When the pathway is engulfed by cherry blossoms in spring, this part of Kyoto is anything but contemplative—it absolutely teems with visitors—but with the trees bare and a light chill in the air, we had the walk almost entirely to ourselves. Even when we reached the UNESCO-designated Ginkaku-ji Temple and its famed sand garden just beyond the path’s northern end, everything was calm and peaceful, just as intended when it was converted from a shogun’s retirement home into a Zen temple in1490.
The Phoenix Hall
From Ginkakuji, we took an unscripted and highly impractical detour to Uji (via Kyoto Station)in southern Kyoto, so my son could see, in person, a site everyone in Japan has held in their hands: Byodo-in, the temple on the back of the 10-yen coin.
The crowds were sparse by Uji’s usual standards, so we unhurriedly browsed the green tea shops lining the approach to the temple, picking out green tea-flavored snacks to take home as omiyage (souvenirs) for my wife, and buying a batch of freshly roasted hojicha tea leaves–given that Uji is one of Japan’s premier tea production areas, you can’t come here and not try the teas.

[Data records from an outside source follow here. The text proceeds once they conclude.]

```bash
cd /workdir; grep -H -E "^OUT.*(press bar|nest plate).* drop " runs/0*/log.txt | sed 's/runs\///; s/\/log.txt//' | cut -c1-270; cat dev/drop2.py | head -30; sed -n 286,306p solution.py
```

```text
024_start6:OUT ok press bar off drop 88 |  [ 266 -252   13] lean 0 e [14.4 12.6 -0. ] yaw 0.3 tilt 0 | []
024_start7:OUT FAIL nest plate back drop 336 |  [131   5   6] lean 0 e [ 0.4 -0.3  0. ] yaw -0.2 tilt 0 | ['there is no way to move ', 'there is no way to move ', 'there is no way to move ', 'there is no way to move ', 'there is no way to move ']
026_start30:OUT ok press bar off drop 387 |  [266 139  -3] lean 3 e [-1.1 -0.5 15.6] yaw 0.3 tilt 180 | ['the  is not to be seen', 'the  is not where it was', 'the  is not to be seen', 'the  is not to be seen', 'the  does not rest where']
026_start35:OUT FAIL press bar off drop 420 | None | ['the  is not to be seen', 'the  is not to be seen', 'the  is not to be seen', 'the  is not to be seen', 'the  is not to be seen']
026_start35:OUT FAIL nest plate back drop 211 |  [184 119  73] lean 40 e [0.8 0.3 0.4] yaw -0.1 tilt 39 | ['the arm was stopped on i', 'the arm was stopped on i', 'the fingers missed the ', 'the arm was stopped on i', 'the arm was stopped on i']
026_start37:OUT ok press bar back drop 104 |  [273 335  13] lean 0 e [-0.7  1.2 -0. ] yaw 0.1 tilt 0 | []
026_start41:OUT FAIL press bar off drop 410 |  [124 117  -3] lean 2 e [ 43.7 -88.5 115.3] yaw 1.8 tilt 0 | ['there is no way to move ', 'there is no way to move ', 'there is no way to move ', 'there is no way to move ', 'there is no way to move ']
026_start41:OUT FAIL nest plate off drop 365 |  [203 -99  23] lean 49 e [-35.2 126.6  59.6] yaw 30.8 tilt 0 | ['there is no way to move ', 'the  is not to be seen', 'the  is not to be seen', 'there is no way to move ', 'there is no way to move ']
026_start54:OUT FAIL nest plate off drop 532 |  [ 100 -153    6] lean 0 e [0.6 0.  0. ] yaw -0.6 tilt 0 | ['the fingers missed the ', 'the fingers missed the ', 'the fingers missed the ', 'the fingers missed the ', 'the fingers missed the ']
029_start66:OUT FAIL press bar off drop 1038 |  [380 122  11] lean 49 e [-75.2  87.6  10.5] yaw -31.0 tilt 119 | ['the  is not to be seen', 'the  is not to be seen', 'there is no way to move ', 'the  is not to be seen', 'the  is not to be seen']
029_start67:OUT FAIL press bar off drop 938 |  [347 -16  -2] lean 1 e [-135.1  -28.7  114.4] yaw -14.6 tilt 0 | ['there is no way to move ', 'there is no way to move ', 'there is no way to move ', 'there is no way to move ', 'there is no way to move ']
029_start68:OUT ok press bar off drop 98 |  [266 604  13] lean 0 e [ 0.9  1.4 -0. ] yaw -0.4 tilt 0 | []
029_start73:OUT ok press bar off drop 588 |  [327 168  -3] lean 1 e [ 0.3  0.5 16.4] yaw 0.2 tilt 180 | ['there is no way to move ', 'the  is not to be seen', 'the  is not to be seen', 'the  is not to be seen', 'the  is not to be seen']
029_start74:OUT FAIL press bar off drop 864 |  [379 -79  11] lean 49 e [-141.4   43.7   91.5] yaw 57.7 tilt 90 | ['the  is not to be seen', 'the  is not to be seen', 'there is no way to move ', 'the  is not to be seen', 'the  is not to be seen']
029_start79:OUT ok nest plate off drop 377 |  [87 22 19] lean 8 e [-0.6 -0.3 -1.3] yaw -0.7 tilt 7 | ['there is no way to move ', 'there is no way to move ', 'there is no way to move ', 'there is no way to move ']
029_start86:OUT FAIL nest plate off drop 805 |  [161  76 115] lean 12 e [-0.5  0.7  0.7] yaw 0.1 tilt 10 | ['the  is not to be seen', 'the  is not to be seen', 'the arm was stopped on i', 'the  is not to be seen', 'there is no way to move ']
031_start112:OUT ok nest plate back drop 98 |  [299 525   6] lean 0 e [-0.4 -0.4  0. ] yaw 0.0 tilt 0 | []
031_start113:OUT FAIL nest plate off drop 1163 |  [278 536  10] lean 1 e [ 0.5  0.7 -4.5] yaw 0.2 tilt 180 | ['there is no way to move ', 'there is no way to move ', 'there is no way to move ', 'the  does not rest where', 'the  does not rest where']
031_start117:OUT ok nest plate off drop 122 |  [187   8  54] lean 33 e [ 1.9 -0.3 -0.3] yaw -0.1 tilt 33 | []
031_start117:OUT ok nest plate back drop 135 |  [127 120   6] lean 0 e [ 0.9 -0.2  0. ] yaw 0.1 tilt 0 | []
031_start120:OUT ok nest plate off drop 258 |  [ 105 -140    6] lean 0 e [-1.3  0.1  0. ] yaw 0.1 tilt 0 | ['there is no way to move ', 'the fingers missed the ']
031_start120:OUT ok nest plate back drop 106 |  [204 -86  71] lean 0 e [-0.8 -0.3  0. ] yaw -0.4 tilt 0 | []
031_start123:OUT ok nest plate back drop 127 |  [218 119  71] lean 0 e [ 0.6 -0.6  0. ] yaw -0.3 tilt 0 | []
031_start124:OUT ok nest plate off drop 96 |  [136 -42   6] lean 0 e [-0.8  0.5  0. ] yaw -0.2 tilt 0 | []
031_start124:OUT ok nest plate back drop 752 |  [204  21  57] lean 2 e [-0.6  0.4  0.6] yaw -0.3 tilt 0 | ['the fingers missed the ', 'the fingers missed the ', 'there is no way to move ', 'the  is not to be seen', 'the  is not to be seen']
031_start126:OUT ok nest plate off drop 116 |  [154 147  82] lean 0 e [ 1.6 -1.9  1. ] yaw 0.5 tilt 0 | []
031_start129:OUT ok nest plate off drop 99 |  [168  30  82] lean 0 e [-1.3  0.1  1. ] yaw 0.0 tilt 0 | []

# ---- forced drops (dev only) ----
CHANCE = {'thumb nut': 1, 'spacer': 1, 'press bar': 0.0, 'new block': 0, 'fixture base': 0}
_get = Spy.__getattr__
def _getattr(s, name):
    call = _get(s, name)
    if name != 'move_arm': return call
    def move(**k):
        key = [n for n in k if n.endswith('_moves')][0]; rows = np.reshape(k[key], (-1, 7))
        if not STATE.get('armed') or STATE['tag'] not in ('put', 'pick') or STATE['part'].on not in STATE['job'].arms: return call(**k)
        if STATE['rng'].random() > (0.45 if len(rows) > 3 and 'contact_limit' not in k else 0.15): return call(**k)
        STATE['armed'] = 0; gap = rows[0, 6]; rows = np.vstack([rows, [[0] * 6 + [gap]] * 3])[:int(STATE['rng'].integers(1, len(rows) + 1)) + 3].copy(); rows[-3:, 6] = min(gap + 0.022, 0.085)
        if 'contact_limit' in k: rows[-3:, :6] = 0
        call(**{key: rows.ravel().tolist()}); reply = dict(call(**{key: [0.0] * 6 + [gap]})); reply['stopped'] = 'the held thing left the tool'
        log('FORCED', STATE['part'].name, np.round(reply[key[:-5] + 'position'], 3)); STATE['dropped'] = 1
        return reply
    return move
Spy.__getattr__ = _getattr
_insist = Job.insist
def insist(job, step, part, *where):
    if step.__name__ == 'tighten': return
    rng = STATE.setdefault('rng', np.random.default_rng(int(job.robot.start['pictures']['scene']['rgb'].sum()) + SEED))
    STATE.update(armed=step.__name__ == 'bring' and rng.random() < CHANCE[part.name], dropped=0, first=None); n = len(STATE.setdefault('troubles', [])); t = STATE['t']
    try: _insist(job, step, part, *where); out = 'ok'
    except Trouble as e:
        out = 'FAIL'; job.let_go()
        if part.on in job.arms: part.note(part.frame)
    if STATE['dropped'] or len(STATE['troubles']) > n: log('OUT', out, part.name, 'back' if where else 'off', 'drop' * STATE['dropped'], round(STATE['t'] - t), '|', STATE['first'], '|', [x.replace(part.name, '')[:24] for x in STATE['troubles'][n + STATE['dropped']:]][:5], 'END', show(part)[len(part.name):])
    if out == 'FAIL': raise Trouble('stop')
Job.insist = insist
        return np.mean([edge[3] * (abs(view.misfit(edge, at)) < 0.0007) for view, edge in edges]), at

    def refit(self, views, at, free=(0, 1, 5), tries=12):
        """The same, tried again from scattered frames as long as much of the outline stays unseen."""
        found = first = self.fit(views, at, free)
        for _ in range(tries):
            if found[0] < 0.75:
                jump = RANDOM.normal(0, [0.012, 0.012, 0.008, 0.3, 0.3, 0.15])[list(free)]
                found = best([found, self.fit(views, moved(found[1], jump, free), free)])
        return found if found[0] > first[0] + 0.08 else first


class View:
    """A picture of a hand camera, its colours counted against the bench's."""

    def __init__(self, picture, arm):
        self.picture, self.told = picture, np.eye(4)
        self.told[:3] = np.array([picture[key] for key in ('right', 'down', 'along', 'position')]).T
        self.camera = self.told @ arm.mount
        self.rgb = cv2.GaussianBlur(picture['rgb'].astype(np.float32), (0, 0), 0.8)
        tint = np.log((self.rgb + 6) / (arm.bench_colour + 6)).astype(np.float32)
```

It’s the front-on sight of Byodo-in, however, that made this side trip so worthwhile. The way the building stretches low and wide, you can see why it’s been nicknamed the Phoenix Hall, almost appearing to rise from the pond before it like a bird readying for flight. It’s an iconic Kyoto view with which to end an almost crowd-free journey to a city that at other times of the year is struggling to cope with tourism.